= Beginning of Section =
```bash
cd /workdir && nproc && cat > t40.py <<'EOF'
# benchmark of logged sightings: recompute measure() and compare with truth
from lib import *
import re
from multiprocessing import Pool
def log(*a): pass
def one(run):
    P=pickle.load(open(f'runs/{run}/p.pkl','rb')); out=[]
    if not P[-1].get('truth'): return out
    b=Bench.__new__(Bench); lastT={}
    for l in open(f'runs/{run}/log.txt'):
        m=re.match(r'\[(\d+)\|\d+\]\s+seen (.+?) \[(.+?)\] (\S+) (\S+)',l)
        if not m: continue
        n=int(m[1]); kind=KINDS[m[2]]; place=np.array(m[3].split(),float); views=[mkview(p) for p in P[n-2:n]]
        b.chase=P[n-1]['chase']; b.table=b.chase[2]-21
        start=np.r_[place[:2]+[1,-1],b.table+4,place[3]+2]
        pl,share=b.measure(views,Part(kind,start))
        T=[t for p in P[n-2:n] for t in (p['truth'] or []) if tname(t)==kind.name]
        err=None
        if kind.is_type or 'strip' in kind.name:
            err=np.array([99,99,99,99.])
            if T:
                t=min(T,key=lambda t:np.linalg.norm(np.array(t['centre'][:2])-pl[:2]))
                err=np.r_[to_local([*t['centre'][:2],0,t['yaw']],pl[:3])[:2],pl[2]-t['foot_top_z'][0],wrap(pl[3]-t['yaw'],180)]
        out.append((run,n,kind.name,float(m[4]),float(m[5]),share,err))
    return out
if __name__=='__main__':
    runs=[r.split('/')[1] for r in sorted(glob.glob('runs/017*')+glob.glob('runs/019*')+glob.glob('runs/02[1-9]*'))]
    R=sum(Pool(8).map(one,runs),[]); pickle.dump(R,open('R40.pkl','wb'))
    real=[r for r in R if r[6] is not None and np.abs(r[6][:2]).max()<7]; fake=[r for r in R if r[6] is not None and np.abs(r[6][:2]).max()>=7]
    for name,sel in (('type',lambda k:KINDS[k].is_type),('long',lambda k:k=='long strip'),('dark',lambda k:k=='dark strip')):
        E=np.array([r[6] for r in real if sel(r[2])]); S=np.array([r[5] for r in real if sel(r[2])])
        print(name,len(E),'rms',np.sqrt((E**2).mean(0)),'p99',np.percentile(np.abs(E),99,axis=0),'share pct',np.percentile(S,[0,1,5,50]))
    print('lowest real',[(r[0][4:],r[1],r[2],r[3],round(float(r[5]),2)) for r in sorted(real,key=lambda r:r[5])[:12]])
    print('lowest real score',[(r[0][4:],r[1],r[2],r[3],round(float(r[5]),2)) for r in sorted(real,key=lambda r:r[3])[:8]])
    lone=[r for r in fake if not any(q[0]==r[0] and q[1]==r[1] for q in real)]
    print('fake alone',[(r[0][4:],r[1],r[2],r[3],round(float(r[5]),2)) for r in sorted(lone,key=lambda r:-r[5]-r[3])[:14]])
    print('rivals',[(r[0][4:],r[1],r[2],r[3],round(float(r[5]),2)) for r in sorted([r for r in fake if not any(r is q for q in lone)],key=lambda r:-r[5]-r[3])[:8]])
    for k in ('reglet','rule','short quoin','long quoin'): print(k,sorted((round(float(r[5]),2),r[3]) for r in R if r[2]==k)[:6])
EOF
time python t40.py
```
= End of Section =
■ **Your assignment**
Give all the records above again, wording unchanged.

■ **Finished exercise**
```bash
cd /workdir && nproc && cat > t40.py <<'EOF'
# benchmark of logged sightings: recompute measure() and compare with truth
from lib import *
import re
from multiprocessing import Pool
def log(*a): pass
def one(run):
    P=pickle.load(open(f'runs/{run}/p.pkl','rb')); out=[]
    if not P[-1].get('truth'): return out
    b=Bench.__new__(Bench); lastT={}
    for l in open(f'runs/{run}/log.txt'):
        m=re.match(r'\[(\d+)\|\d+\]\s+seen (.+?) \[(.+?)\] (\S+) (\S+)',l)
        if not m: continue
        n=int(m[1]); kind=KINDS[m[2]]; place=np.array(m[3].split(),float); views=[mkview(p) for p in P[n-2:n]]
        b.chase=P[n-1]['chase']; b.table=b.chase[2]-21
        start=np.r_[place[:2]+[1,-1],b.table+4,place[3]+2]
        pl,share=b.measure(views,Part(kind,start))
        T=[t for p in P[n-2:n] for t in (p['truth'] or []) if tname(t)==kind.name]
        err=None
        if kind.is_type or 'strip' in kind.name:
            err=np.array([99,99,99,99.])
            if T:
                t=min(T,key=lambda t:np.linalg.norm(np.array(t['centre'][:2])-pl[:2]))
                err=np.r_[to_local([*t['centre'][:2],0,t['yaw']],pl[:3])[:2],pl[2]-t['foot_top_z'][0],wrap(pl[3]-t['yaw'],180)]
        out.append((run,n,kind.name,float(m[4]),float(m[5]),share,err))
    return out
if __name__=='__main__':
    runs=[r.split('/')[1] for r in sorted(glob.glob('runs/017*')+glob.glob('runs/019*')+glob.glob('runs/02[1-9]*'))]
    R=sum(Pool(8).map(one,runs),[]); pickle.dump(R,open('R40.pkl','wb'))
    real=[r for r in R if r[6] is not None and np.abs(r[6][:2]).max()<7]; fake=[r for r in R if r[6] is not None and np.abs(r[6][:2]).max()>=7]
    for name,sel in (('type',lambda k:KINDS[k].is_type),('long',lambda k:k=='long strip'),('dark',lambda k:k=='dark strip')):
        E=np.array([r[6] for r in real if sel(r[2])]); S=np.array([r[5] for r in real if sel(r[2])])
        print(name,len(E),'rms',np.sqrt((E**2).mean(0)),'p99',np.percentile(np.abs(E),99,axis=0),'share pct',np.percentile(S,[0,1,5,50]))
    print('lowest real',[(r[0][4:],r[1],r[2],r[3],round(float(r[5]),2)) for r in sorted(real,key=lambda r:r[5])[:12]])
    print('lowest real score',[(r[0][4:],r[1],r[2],r[3],round(float(r[5]),2)) for r in sorted(real,key=lambda r:r[3])[:8]])
    lone=[r for r in fake if not any(q[0]==r[0] and q[1]==r[1] for q in real)]
    print('fake alone',[(r[0][4:],r[1],r[2],r[3],round(float(r[5]),2)) for r in sorted(lone,key=lambda r:-r[5]-r[3])[:14]])
    print('rivals',[(r[0][4:],r[1],r[2],r[3],round(float(r[5]),2)) for r in sorted([r for r in fake if not any(r is q for q in lone)],key=lambda r:-r[5]-r[3])[:8]])
    for k in ('reglet','rule','short quoin','long quoin'): print(k,sorted((round(float(r[5]),2),r[3]) for r in R if r[2]==k)[:6])
EOF
time python t40.py
```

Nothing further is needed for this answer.